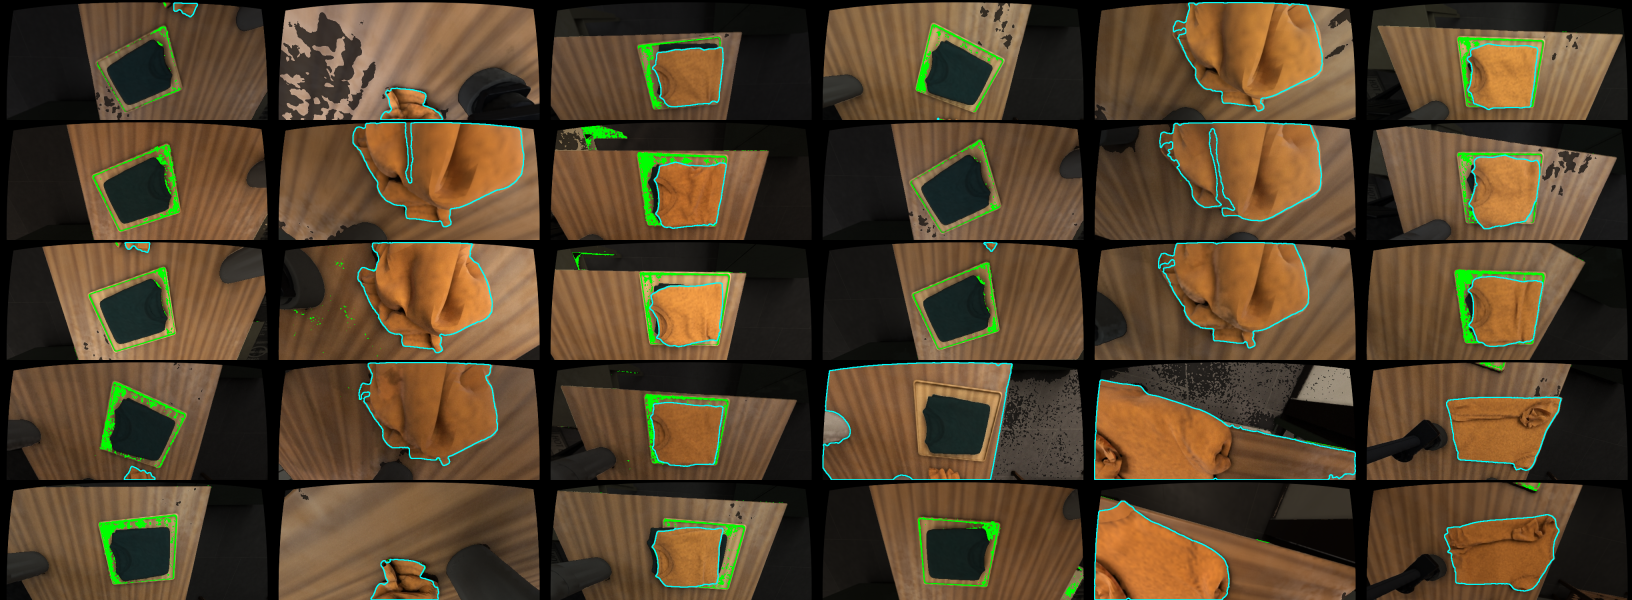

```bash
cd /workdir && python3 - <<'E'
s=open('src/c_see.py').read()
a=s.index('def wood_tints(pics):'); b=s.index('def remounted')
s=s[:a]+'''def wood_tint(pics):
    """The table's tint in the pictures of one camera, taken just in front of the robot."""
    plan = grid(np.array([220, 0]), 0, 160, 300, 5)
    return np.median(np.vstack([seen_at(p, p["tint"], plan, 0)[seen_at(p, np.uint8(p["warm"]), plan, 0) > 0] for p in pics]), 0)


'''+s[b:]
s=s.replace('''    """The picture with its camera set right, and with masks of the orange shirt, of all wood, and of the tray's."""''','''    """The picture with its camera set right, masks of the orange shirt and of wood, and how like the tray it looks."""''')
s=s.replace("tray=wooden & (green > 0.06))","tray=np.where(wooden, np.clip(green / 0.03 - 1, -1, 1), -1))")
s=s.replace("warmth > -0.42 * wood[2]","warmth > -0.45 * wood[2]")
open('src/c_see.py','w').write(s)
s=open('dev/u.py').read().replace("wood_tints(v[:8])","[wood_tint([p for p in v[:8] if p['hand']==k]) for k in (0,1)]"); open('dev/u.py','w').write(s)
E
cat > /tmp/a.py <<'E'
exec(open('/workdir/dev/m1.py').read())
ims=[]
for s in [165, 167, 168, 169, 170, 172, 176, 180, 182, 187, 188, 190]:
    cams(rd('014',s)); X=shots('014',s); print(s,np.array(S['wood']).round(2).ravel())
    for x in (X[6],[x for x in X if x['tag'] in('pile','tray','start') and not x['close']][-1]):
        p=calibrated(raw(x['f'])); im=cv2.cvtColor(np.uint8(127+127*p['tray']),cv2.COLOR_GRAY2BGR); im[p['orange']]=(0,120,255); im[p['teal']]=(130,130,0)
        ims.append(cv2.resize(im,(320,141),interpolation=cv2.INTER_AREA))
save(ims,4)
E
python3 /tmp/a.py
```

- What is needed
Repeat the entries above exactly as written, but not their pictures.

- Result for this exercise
```bash
cd /workdir && python3 - <<'E'
s=open('src/c_see.py').read()
a=s.index('def wood_tints(pics):'); b=s.index('def remounted')
s=s[:a]+'''def wood_tint(pics):
    """The table's tint in the pictures of one camera, taken just in front of the robot."""
    plan = grid(np.array([220, 0]), 0, 160, 300, 5)
    return np.median(np.vstack([seen_at(p, p["tint"], plan, 0)[seen_at(p, np.uint8(p["warm"]), plan, 0) > 0] for p in pics]), 0)


'''+s[b:]
s=s.replace('''    """The picture with its camera set right, and with masks of the orange shirt, of all wood, and of the tray's."""''','''    """The picture with its camera set right, masks of the orange shirt and of wood, and how like the tray it looks."""''')
s=s.replace("tray=wooden & (green > 0.06))","tray=np.where(wooden, np.clip(green / 0.03 - 1, -1, 1), -1))")
s=s.replace("warmth > -0.42 * wood[2]","warmth > -0.45 * wood[2]")
open('src/c_see.py','w').write(s)
s=open('dev/u.py').read().replace("wood_tints(v[:8])","[wood_tint([p for p in v[:8] if p['hand']==k]) for k in (0,1)]"); open('dev/u.py','w').write(s)
E
cat > /tmp/a.py <<'E'
exec(open('/workdir/dev/m1.py').read())
ims=[]
for s in [165, 167, 168, 169, 170, 172, 176, 180, 182, 187, 188, 190]:
    cams(rd('014',s)); X=shots('014',s); print(s,np.array(S['wood']).round(2).ravel())
    for x in (X[6],[x for x in X if x['tag'] in('pile','tray','start') and not x['close']][-1]):
        p=calibrated(raw(x['f'])); im=cv2.cvtColor(np.uint8(127+127*p['tray']),cv2.COLOR_GRAY2BGR); im[p['orange']]=(0,120,255); im[p['teal']]=(130,130,0)
        ims.append(cv2.resize(im,(320,141),interpolation=cv2.INTER_AREA))
save(ims,4)
E
python3 /tmp/a.py
```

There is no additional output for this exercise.